A loan move to League One Tranmere Rovers followed the next season where Marvin again excelled. When I ask him which league was tougher, the Ryman Premier or League One he again laughs before going quiet in thought, highlighting just how competitive the Non-league game is. He finally, almost apologetically, admits that League One is tougher but only because ‘the expectation levels were higher.’ Even against the defenders which were ‘constantly trying to kick me,’ Marvin’s particular set of skills were beginning to shine through. His lightning pace, sharp eye for goal and exceptional agility were beginning to make the headlines and resulted in a sensational start to the 2010-2011 season back at Watford. Five goals in the first eight games of the season sent Marvin’s stock soaring and immediately put him on the English football radar. “It was an unbelievable start to the season and more than I possibly could have hoped for. Malky Mackay (The Watford manager) handed me a start in the first game of the season and luckily I was in the right place at the right time to grab a couple of goals.” Yet more modesty from the man who thought his football dream was over after being released by Fulham at 16. The reality was, Marvin was setting the Championship alight. When you look at Marvin’s build, it is easy to understand why he is one of the most feared strikers outside of the Premier League. Six foot tall and with a muscular physique far beyond his years, his explosive quadriceps’s are built like tree trunks. His excellent form continued for the next 12 months resulting in the dream move in January 2012. Premier League outfit Bolton Wanderers had seen enough potential in the then 20 year old Marvin to splash out £3.5 million on him. At the mention of this move, his face immediately lights up. “It was a dream come true. To play in the Premier League is something you can only dream of as a kid and for it to happen so soon was crazy. Watford had been fantastic for me but I couldn’t turn down the chance to play in the biggest League in the world.”

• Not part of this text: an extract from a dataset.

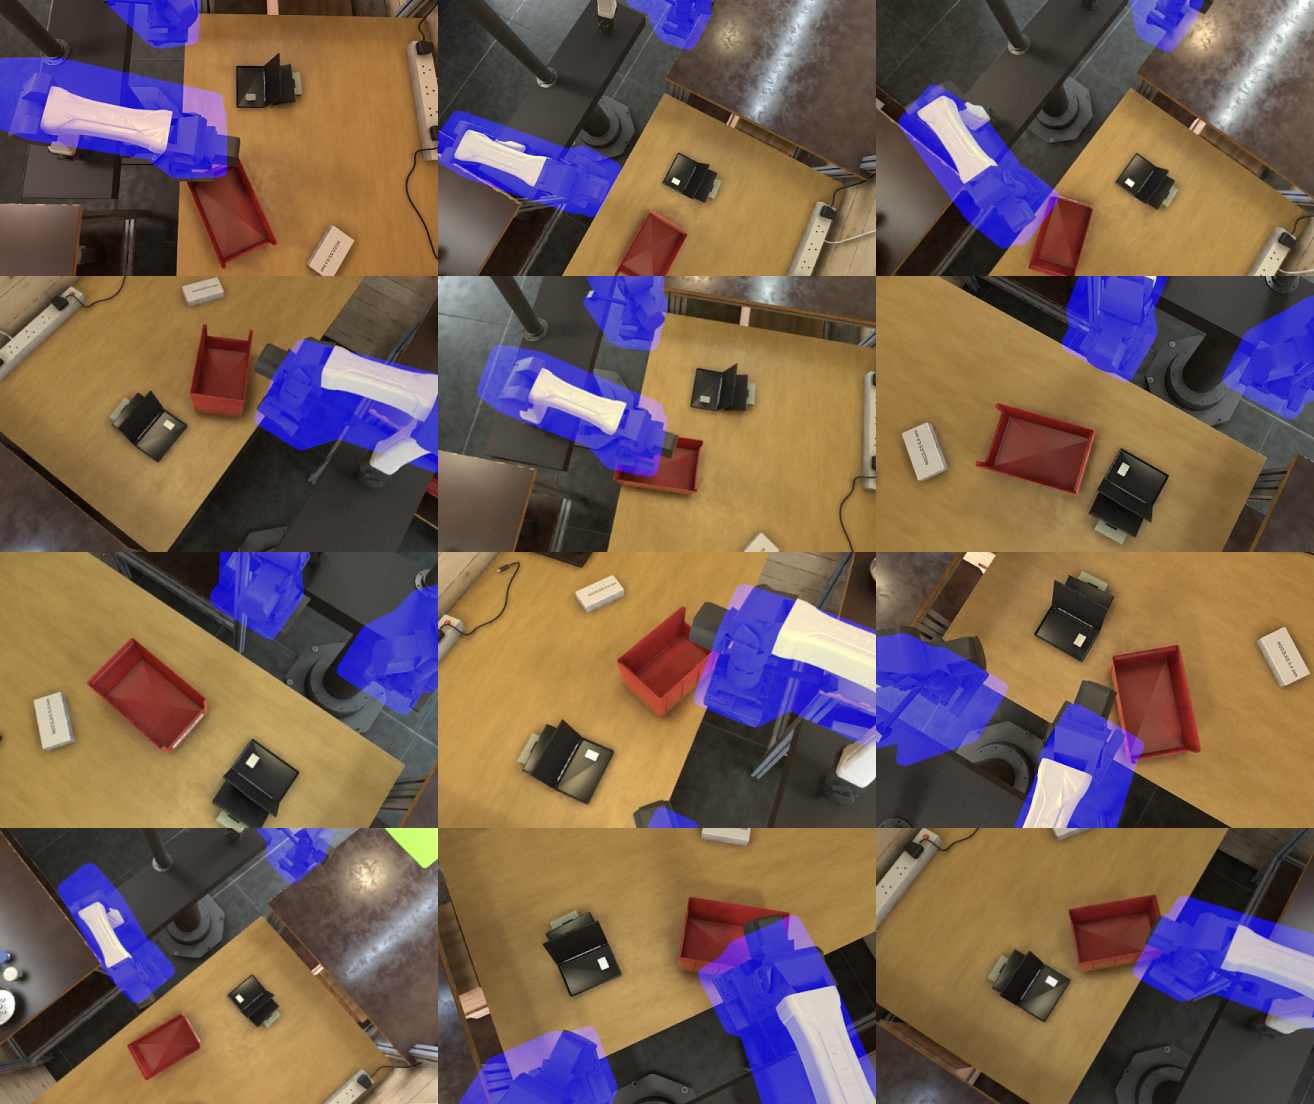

So, from Watford via spells at Wealdstone and Tranmere, the boy had become a man and Marvin had arrived at the top of the game. Further recognition came his way when he was selected to represent team GB at the 2012 Olympics. Coincidently, the team GB football manager, Stuart Pearce, had also started his career at Wealdstone some 30 years previous. I asked Marvin whether Pearce had said anything to him about their bizarre connection. Marvin replied with a chuckle: “He told me that all the best characters come out of the Non-league game.” In Marvin, we may well have another one.